Investigasi awal mengungkap adanya praktik penggunaan dana lintas gelombang keberangkatan yang berpotensi menimbulkan kerugian besar bagi para jemaah. Pola ini diduga kuat sebagai penyebab utama gagalnya keberangkatan sejumlah calon jemaah umrah.
Kanit Tipidter Satreskrim Polresta Kendari, IPTU Ariel Mogens Ginting, menjelaskan bahwa pihaknya telah melakukan serangkaian pemeriksaan saksi dan pengumpulan dokumen sejak Senin (16/2/2026) dini hari.
“Dari pendalaman awal, kami menemukan adanya indikasi kuat penggunaan dana jemaah dari periode keberangkatan yang berbeda-beda. Dana dari gelombang berikutnya dipakai untuk menutupi kekurangan pada gelombang sebelumnya,” ujar IPTU Ariel kepada wartawan, Senin (16/2/2026).
Hasil pemeriksaan sementara menunjukkan adanya defisit dana operasional sebesar Rp700 juta pada gelombang keberangkatan Januari 2026. Defisit ini kemudian ditutupi dengan menggunakan dana dari gelombang Februari.
Dana yang masuk dari gelombang Februari mencapai Rp1,2 miliar. Namun, setelah digunakan untuk menutupi defisit Januari dan biaya awal keberangkatan Februari, masih terdapat kekurangan sebesar Rp1,04 miliar yang kemudian ditutupi dengan dana gelombang Maret.

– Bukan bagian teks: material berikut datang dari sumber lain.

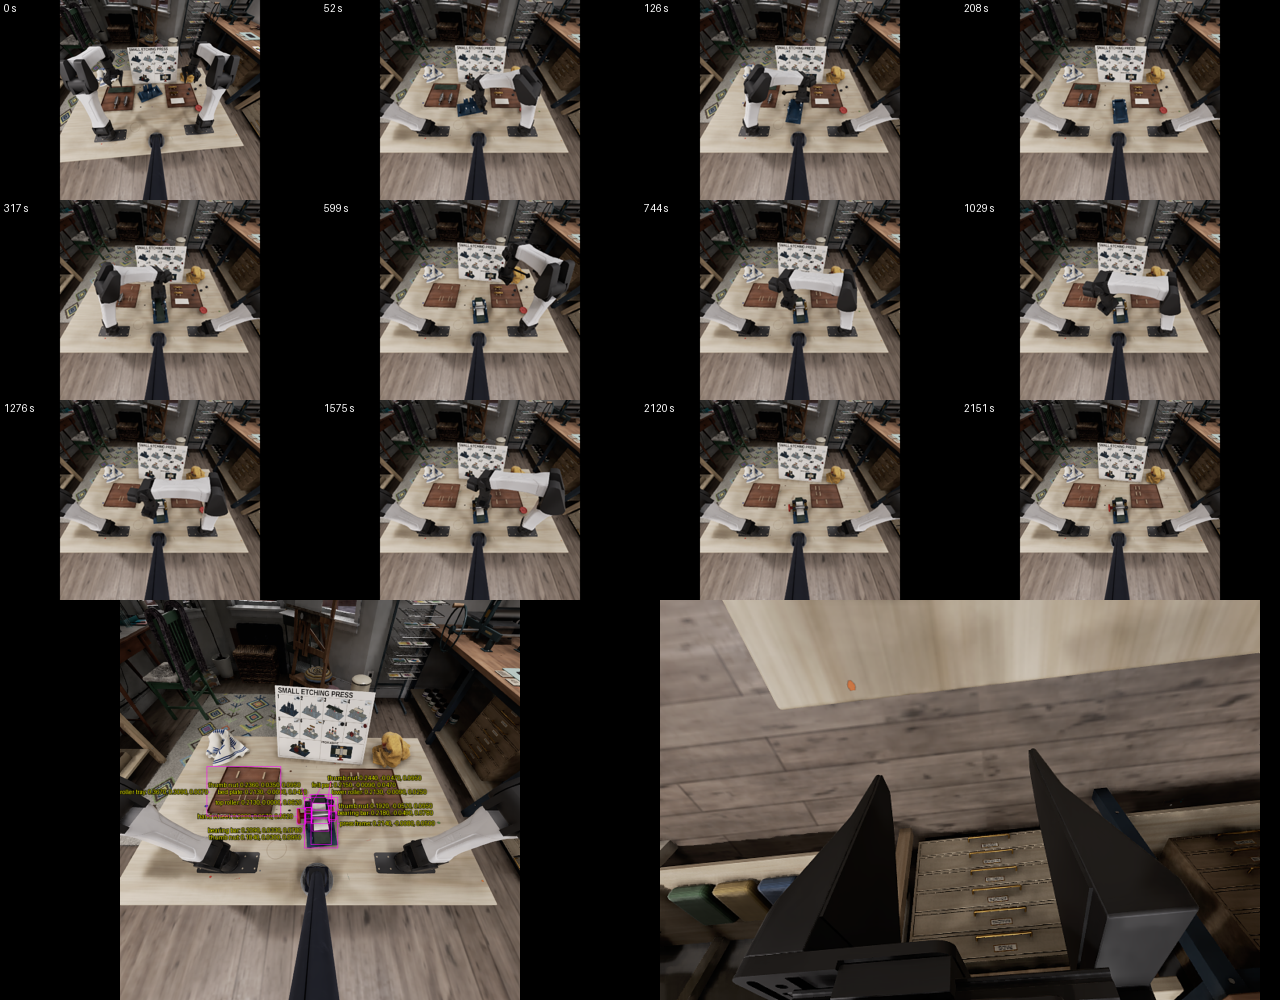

IPTU Ariel menambahkan bahwa pihaknya juga menemukan indikasi penggunaan rekening pribadi untuk operasional perusahaan. Hal ini semakin memperkuat dugaan adanya praktik penyalahgunaan wewenang dan pengelolaan keuangan yang tidak transparan.
“Kami menemukan bahwa rekening perusahaan dan rekening pribadi terduga pelaku menggunakan nama yang sama. Ini masih kami dalami lebih lanjut,” tegas IPTU Ariel.
Jumlah korban sementara masih dalam proses pendataan dan diperkirakan akan terus bertambah. Hal ini disebabkan karena dana dari gelombang Maret juga diduga telah digunakan untuk menutupi kekurangan sebelumnya.
Penyidik juga tengah menelusuri kemungkinan adanya keterlibatan pihak lain dalam praktik dugaan penyalahgunaan dana ini. Polresta Kendari menegaskan bahwa penyidikan akan dilaksanakan secara profesional, transparan, dan akuntabel. Masyarakat diimbau untuk tetap tenang dan mempercayakan penanganan kasus ini kepada pihak kepolisian.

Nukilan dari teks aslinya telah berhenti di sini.